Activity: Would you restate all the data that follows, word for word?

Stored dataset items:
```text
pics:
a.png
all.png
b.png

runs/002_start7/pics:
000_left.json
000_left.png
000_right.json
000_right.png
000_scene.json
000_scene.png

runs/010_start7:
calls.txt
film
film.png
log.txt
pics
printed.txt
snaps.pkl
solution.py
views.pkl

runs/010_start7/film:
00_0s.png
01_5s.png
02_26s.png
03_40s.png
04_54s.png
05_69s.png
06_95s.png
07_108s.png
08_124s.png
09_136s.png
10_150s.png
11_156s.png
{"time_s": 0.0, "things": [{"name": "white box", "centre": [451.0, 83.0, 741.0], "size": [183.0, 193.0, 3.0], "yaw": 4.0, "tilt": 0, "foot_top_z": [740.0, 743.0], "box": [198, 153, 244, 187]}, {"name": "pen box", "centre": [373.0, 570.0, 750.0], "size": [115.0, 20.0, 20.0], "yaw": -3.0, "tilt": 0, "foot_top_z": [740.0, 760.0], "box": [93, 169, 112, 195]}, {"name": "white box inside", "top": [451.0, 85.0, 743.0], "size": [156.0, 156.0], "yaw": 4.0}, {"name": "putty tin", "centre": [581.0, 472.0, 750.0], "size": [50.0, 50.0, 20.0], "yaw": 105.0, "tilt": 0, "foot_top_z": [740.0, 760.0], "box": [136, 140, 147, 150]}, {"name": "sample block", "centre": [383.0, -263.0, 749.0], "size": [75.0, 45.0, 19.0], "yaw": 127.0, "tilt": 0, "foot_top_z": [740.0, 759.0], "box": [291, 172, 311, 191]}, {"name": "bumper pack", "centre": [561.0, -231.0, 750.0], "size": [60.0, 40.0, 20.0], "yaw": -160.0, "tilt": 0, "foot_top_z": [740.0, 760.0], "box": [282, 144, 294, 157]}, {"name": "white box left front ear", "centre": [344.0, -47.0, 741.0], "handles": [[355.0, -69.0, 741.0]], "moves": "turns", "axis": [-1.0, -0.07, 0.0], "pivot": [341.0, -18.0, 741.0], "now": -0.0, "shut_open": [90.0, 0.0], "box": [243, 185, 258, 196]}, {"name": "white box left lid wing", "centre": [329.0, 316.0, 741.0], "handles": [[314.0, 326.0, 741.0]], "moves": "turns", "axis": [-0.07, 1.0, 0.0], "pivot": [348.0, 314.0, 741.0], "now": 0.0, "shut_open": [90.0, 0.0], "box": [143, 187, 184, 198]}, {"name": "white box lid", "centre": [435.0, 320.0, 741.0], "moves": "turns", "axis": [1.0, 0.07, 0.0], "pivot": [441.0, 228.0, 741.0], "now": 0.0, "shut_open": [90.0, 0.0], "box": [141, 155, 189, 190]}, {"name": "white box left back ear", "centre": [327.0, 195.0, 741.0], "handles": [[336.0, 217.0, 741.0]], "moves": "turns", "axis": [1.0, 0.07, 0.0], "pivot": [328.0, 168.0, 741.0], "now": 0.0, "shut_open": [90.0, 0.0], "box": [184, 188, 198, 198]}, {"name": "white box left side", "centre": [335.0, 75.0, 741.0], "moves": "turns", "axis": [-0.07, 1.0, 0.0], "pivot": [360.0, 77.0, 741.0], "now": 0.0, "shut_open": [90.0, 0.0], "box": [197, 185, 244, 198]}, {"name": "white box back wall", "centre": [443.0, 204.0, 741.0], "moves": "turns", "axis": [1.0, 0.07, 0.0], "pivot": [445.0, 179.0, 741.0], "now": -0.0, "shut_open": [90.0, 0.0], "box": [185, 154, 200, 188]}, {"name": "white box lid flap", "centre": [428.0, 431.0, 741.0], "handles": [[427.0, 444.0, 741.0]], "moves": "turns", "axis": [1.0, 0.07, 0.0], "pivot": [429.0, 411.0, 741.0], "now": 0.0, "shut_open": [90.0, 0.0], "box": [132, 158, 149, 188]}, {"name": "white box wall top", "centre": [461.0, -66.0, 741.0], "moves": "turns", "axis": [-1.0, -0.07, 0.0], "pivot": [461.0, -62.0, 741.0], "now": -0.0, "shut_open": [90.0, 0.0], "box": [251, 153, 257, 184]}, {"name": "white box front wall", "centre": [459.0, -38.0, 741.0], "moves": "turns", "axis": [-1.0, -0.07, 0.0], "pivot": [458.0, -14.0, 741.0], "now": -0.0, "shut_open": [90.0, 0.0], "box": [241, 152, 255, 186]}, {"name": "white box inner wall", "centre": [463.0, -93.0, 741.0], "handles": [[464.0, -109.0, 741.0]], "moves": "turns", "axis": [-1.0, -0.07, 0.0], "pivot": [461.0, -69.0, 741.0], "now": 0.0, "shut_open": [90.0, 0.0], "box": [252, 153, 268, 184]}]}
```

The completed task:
```text
pics:
a.png
all.png
b.png

runs/002_start7/pics:
000_left.json
000_left.png
000_right.json
000_right.png
000_scene.json
000_scene.png

runs/010_start7:
calls.txt
film
film.png
log.txt
pics
printed.txt
snaps.pkl
solution.py
views.pkl

runs/010_start7/film:
00_0s.png
01_5s.png
02_26s.png
03_40s.png
04_54s.png
05_69s.png
06_95s.png
07_108s.png
08_124s.png
09_136s.png
10_150s.png
11_156s.png
{"time_s": 0.0, "things": [{"name": "white box", "centre": [451.0, 83.0, 741.0], "size": [183.0, 193.0, 3.0], "yaw": 4.0, "tilt": 0, "foot_top_z": [740.0, 743.0], "box": [198, 153, 244, 187]}, {"name": "pen box", "centre": [373.0, 570.0, 750.0], "size": [115.0, 20.0, 20.0], "yaw": -3.0, "tilt": 0, "foot_top_z": [740.0, 760.0], "box": [93, 169, 112, 195]}, {"name": "white box inside", "top": [451.0, 85.0, 743.0], "size": [156.0, 156.0], "yaw": 4.0}, {"name": "putty tin", "centre": [581.0, 472.0, 750.0], "size": [50.0, 50.0, 20.0], "yaw": 105.0, "tilt": 0, "foot_top_z": [740.0, 760.0], "box": [136, 140, 147, 150]}, {"name": "sample block", "centre": [383.0, -263.0, 749.0], "size": [75.0, 45.0, 19.0], "yaw": 127.0, "tilt": 0, "foot_top_z": [740.0, 759.0], "box": [291, 172, 311, 191]}, {"name": "bumper pack", "centre": [561.0, -231.0, 750.0], "size": [60.0, 40.0, 20.0], "yaw": -160.0, "tilt": 0, "foot_top_z": [740.0, 760.0], "box": [282, 144, 294, 157]}, {"name": "white box left front ear", "centre": [344.0, -47.0, 741.0], "handles": [[355.0, -69.0, 741.0]], "moves": "turns", "axis": [-1.0, -0.07, 0.0], "pivot": [341.0, -18.0, 741.0], "now": -0.0, "shut_open": [90.0, 0.0], "box": [243, 185, 258, 196]}, {"name": "white box left lid wing", "centre": [329.0, 316.0, 741.0], "handles": [[314.0, 326.0, 741.0]], "moves": "turns", "axis": [-0.07, 1.0, 0.0], "pivot": [348.0, 314.0, 741.0], "now": 0.0, "shut_open": [90.0, 0.0], "box": [143, 187, 184, 198]}, {"name": "white box lid", "centre": [435.0, 320.0, 741.0], "moves": "turns", "axis": [1.0, 0.07, 0.0], "pivot": [441.0, 228.0, 741.0], "now": 0.0, "shut_open": [90.0, 0.0], "box": [141, 155, 189, 190]}, {"name": "white box left back ear", "centre": [327.0, 195.0, 741.0], "handles": [[336.0, 217.0, 741.0]], "moves": "turns", "axis": [1.0, 0.07, 0.0], "pivot": [328.0, 168.0, 741.0], "now": 0.0, "shut_open": [90.0, 0.0], "box": [184, 188, 198, 198]}, {"name": "white box left side", "centre": [335.0, 75.0, 741.0], "moves": "turns", "axis": [-0.07, 1.0, 0.0], "pivot": [360.0, 77.0, 741.0], "now": 0.0, "shut_open": [90.0, 0.0], "box": [197, 185, 244, 198]}, {"name": "white box back wall", "centre": [443.0, 204.0, 741.0], "moves": "turns", "axis": [1.0, 0.07, 0.0], "pivot": [445.0, 179.0, 741.0], "now": -0.0, "shut_open": [90.0, 0.0], "box": [185, 154, 200, 188]}, {"name": "white box lid flap", "centre": [428.0, 431.0, 741.0], "handles": [[427.0, 444.0, 741.0]], "moves": "turns", "axis": [1.0, 0.07, 0.0], "pivot": [429.0, 411.0, 741.0], "now": 0.0, "shut_open": [90.0, 0.0], "box": [132, 158, 149, 188]}, {"name": "white box wall top", "centre": [461.0, -66.0, 741.0], "moves": "turns", "axis": [-1.0, -0.07, 0.0], "pivot": [461.0, -62.0, 741.0], "now": -0.0, "shut_open": [90.0, 0.0], "box": [251, 153, 257, 184]}, {"name": "white box front wall", "centre": [459.0, -38.0, 741.0], "moves": "turns", "axis": [-1.0, -0.07, 0.0], "pivot": [458.0, -14.0, 741.0], "now": -0.0, "shut_open": [90.0, 0.0], "box": [241, 152, 255, 186]}, {"name": "white box inner wall", "centre": [463.0, -93.0, 741.0], "handles": [[464.0, -109.0, 741.0]], "moves": "turns", "axis": [-1.0, -0.07, 0.0], "pivot": [461.0, -69.0, 741.0], "now": 0.0, "shut_open": [90.0, 0.0], "box": [252, 153, 268, 184]}]}
```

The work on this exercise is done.